Davey was running away from home, not quite knowing where he was going, just knowing that had to get away. He tried to escape into a bottle, but that only got him into more trouble, and he finally collapsed on the steps of a big house on the Cornish coast. He thought that he was in trouble again, but he wasn’t. He met the three people who lived there and they told him that he could join them, that he could live there, and that the only condition was that he ask no questions.
It seemed too good to be true, even when Davey that the sensible middle-aged Tom and Kate weren’t a couple, weren’t owners, were simply squatters who had arrived at the same place at the same time. And it seemed incredible that they found a wonderful house abandoned, as if somebody had just stepped out and then never come back.
Priss was the other resident of the house, she was just a little older than Davey, and she was one of the most interesting and complicated young women I have met in contemporary fiction. A wonderful mix of brashness and vulnerability; meanness and compassion; confidence and caution.
Tom and Kate’s insistence on not asking questions bothered Priss, and when Davey arrived she talked him into helping her explore the locked rooms and cupboards to try to find out more about them and about the history of the house.

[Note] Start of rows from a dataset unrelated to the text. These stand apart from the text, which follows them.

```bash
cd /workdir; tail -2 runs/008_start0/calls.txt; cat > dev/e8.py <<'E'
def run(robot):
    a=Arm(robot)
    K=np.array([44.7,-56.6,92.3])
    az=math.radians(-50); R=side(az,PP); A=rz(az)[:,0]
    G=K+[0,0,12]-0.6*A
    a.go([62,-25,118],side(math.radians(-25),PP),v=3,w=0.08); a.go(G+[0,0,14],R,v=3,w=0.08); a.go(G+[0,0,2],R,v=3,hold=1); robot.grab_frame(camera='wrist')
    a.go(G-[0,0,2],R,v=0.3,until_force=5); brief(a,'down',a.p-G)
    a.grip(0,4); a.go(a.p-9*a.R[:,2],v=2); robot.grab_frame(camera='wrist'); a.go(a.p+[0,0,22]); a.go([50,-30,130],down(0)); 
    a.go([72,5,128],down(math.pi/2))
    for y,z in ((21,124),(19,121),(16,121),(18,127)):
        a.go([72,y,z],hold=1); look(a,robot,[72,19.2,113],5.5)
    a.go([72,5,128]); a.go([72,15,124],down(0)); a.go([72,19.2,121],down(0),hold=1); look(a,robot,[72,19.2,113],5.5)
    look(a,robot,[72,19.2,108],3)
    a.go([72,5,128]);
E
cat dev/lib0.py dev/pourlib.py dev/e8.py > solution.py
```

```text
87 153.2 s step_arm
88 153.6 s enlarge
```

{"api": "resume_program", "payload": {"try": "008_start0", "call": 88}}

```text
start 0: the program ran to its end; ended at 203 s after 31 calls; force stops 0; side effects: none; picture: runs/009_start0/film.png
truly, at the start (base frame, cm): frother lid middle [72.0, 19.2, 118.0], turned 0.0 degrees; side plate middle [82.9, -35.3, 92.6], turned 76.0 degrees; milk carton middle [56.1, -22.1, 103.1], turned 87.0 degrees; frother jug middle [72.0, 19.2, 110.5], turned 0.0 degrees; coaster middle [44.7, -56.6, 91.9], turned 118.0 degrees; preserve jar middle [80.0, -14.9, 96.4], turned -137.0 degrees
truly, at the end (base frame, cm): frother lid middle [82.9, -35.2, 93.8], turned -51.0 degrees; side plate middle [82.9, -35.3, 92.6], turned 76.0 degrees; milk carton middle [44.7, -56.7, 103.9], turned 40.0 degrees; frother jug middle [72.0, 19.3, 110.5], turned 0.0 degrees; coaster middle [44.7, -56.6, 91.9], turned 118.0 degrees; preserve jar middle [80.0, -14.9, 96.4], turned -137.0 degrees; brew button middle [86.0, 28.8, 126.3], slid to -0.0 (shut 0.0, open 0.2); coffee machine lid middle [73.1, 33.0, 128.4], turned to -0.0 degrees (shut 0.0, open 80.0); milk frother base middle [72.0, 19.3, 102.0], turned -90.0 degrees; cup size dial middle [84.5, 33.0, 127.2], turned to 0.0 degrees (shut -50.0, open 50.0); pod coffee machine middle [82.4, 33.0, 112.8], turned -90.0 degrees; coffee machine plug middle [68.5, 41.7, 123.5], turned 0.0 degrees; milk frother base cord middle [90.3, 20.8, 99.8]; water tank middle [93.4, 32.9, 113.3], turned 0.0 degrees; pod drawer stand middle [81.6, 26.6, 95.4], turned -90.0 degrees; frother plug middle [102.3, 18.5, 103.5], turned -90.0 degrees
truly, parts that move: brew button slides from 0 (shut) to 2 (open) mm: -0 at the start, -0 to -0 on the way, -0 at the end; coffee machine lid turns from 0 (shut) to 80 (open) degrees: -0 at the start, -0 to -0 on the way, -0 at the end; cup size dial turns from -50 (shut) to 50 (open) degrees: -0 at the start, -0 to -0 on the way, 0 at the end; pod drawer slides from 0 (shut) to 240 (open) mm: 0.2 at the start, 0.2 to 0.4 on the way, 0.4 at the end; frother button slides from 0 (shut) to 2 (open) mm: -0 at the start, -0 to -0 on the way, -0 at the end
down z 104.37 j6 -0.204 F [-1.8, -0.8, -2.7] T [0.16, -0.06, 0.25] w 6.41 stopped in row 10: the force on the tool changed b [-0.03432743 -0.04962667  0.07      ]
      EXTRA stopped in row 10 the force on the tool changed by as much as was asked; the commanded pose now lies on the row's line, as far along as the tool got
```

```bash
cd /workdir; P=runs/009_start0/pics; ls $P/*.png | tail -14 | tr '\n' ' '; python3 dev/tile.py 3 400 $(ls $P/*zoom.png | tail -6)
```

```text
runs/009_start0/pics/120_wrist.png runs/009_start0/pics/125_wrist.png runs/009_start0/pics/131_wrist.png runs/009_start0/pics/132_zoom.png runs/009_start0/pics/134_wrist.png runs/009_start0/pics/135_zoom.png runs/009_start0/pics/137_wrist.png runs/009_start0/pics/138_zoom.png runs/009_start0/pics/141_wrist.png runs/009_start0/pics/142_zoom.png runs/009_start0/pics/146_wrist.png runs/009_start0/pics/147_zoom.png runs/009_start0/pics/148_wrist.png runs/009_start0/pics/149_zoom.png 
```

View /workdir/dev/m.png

The story moves between past and present, gradually revealing the stories of the four people living in the house, and its absent owner.
All of those characters were very well drawn, and as I learned more of their stories I came to understand them better, and to care about what would happen to them. And I appreciated that their stories were distinctive: Davey’s was the most shocking, Priss’s the most intriguing, and Tom’s the most unexpected.
Individually, all of the elements worked. And Cassandra Parkin wrote and constructed her story well; she created a wonderful atmosphere, a fine senses of time and placed; she pulled me right into that house and had me asking so many questions.
But as a whole the story felt just a little contrived, and the I’m afraid that twist and the conclusion were rather predictable. Such a disappointment after characters and storylines that could have been predictable were anything but.
And that’s why I’d still say that this is a very promising debut, and Cassandra Parkin is an author I’ll be watching.
The escaping into a bottle bit puzzled me but I think I’d like to get to this book.
I loved her take-down of Fifty Shades of Grey (Lighter Shades of Grey), which managed to reveal enough and make it sound so ridiculous that I feel both that I know all about FSOG and also need never find out any more! She is a very funny writer.